Two worlds become one…..

 Sunday 22nd Feb 2015- Stansted Airport

Feeling a bit nauseous having negotiated arrivals under construction. All over Stansted there are signs with ‘Please bear with us – we’ve got the builders in’ (Well I know that feeling). It’s been a funny old week.

Come to think of it, I’ve felt nauseous all week. Last Friday, before I left school I popped into Charlotte’s room in the Schloss on the first floor and said,

“I’m feeling sick…..it’s anxiety, nervous sick.
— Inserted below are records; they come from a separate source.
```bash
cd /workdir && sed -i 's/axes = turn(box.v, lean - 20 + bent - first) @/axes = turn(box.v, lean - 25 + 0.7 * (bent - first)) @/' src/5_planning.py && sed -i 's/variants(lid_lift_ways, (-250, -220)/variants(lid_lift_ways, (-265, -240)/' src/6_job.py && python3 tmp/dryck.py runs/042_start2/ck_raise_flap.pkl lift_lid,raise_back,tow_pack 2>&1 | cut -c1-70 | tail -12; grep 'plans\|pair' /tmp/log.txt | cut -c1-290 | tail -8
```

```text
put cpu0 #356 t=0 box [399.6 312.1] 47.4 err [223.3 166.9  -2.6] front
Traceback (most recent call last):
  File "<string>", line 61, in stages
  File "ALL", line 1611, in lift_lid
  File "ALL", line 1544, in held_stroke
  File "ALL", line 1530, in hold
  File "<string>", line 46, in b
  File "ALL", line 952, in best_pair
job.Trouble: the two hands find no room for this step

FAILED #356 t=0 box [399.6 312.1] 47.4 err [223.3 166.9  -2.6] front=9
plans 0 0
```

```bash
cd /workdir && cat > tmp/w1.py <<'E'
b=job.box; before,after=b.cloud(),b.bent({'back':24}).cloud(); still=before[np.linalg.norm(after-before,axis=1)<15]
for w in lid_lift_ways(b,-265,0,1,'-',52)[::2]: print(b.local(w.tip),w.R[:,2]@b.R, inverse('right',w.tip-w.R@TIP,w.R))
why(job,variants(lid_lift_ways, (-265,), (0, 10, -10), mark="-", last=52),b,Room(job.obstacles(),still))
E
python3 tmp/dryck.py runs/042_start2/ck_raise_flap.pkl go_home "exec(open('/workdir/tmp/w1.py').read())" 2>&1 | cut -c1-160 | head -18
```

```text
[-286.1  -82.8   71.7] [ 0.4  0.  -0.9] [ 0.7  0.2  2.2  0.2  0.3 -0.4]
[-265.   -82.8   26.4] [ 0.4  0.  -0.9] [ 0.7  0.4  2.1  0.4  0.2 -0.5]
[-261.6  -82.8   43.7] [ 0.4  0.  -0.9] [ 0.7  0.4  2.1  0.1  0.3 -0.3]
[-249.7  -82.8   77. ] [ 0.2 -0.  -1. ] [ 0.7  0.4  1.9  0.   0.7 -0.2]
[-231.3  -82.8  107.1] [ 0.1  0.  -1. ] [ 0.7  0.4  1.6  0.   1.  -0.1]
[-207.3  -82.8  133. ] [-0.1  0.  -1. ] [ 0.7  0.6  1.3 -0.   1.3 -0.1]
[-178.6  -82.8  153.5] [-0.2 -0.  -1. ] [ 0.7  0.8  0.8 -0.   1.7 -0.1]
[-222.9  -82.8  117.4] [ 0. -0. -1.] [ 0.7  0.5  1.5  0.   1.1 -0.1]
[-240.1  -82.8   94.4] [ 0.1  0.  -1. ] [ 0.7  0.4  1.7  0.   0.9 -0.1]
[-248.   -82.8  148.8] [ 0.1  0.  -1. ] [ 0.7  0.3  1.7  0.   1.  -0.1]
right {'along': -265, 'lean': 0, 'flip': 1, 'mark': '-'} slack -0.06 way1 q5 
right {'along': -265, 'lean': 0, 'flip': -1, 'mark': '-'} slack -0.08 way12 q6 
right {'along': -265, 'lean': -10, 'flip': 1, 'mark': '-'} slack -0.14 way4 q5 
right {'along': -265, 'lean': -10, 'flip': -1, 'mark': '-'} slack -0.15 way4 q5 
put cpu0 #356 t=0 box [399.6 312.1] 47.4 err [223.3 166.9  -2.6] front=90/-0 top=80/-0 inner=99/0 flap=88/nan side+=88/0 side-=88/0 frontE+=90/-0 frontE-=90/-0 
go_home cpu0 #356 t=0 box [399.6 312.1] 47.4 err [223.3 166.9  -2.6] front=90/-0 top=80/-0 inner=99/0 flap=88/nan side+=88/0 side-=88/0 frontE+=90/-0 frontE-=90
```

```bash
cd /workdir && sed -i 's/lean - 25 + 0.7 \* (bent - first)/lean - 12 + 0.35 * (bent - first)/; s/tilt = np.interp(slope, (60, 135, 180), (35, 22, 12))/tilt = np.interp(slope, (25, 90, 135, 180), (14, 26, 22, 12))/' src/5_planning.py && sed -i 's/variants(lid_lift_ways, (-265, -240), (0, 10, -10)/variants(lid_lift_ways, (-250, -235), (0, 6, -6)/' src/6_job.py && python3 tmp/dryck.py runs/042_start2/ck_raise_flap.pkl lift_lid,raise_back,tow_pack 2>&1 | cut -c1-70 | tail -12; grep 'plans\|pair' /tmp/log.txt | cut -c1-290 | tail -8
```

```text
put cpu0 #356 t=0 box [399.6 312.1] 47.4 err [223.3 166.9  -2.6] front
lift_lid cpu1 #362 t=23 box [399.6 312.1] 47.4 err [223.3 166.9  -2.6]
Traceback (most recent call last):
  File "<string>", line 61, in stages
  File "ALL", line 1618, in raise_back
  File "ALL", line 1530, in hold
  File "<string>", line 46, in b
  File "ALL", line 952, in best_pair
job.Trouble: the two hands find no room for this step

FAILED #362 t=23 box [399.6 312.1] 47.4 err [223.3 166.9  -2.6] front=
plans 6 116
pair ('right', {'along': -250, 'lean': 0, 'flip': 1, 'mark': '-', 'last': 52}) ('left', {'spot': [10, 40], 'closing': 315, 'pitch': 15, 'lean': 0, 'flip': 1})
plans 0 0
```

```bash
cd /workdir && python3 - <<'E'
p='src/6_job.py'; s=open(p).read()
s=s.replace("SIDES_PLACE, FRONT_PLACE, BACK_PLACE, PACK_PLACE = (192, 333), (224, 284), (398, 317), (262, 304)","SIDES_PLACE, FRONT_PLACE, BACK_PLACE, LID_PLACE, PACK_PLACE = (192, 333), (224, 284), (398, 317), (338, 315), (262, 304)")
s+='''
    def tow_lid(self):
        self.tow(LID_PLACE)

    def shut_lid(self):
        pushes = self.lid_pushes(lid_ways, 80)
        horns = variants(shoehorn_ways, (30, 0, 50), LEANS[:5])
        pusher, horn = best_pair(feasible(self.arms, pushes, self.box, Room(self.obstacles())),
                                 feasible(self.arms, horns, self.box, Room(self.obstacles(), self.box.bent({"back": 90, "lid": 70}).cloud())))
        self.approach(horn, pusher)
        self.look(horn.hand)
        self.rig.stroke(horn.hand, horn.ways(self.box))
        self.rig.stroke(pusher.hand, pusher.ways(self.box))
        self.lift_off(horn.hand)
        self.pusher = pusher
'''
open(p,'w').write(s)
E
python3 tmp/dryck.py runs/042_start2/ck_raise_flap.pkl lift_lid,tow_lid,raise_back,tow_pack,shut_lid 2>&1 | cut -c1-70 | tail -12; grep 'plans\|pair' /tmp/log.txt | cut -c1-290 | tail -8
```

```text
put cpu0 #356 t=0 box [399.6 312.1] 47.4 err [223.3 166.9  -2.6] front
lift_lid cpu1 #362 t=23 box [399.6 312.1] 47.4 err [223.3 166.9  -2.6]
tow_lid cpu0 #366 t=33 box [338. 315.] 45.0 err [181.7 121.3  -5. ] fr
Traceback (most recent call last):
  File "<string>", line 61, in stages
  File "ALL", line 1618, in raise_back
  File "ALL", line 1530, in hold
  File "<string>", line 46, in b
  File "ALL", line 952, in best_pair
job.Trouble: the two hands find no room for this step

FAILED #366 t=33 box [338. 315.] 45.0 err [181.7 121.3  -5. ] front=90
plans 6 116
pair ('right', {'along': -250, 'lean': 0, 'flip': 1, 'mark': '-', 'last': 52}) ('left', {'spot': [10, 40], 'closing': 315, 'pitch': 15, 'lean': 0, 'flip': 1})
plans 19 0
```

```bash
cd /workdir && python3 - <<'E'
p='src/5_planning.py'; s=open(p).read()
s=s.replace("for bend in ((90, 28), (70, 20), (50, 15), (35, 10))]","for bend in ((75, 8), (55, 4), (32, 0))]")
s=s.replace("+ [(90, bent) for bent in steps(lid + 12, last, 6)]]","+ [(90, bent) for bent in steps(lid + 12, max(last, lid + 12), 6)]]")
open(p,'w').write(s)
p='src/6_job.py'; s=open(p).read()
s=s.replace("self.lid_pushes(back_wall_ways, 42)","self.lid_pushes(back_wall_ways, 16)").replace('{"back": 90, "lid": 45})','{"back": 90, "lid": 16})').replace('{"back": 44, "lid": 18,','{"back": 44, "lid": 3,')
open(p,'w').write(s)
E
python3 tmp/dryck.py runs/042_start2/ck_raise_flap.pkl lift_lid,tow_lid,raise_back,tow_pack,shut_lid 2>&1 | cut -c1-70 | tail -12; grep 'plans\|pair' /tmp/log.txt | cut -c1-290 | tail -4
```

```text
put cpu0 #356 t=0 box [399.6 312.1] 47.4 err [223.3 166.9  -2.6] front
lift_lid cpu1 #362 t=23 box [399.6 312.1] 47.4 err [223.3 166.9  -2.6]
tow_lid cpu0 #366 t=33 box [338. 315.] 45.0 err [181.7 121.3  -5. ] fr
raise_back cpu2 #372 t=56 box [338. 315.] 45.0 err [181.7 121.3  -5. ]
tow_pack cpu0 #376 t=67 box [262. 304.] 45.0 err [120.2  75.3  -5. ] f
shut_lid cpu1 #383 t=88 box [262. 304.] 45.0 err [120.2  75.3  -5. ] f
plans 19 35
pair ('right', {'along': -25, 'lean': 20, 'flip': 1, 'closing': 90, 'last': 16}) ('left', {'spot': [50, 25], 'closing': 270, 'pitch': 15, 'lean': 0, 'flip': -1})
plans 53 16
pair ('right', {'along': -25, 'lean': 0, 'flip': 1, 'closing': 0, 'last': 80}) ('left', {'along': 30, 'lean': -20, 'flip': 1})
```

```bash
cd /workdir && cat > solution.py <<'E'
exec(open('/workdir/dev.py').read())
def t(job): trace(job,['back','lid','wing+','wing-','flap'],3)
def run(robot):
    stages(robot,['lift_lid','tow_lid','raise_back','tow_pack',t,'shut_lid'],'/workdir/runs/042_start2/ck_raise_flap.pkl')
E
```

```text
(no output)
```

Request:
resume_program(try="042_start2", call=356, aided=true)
I don’t want to go….”

“You can do this,” she asserted, “And we’ll have some fun at the same time”.

Fast forward 7 days we rocked up at Stansted, our flight from Munich having the desired effect of distancing us from a challenging half term. We found the hire car bay eventually and as I tried to work out the flight controls for the silver Astra turbo on the M11 in the driving rain, in the dark, Charlotte played with the radio and organized supplies.

“I got nuts, I got snacks – hell! I even got us a bottle of prosecco”

and with that tempting prospect at the fore front of my mind, somehow, I was sufficiently motivated to sit in M25 traffic for over an hour.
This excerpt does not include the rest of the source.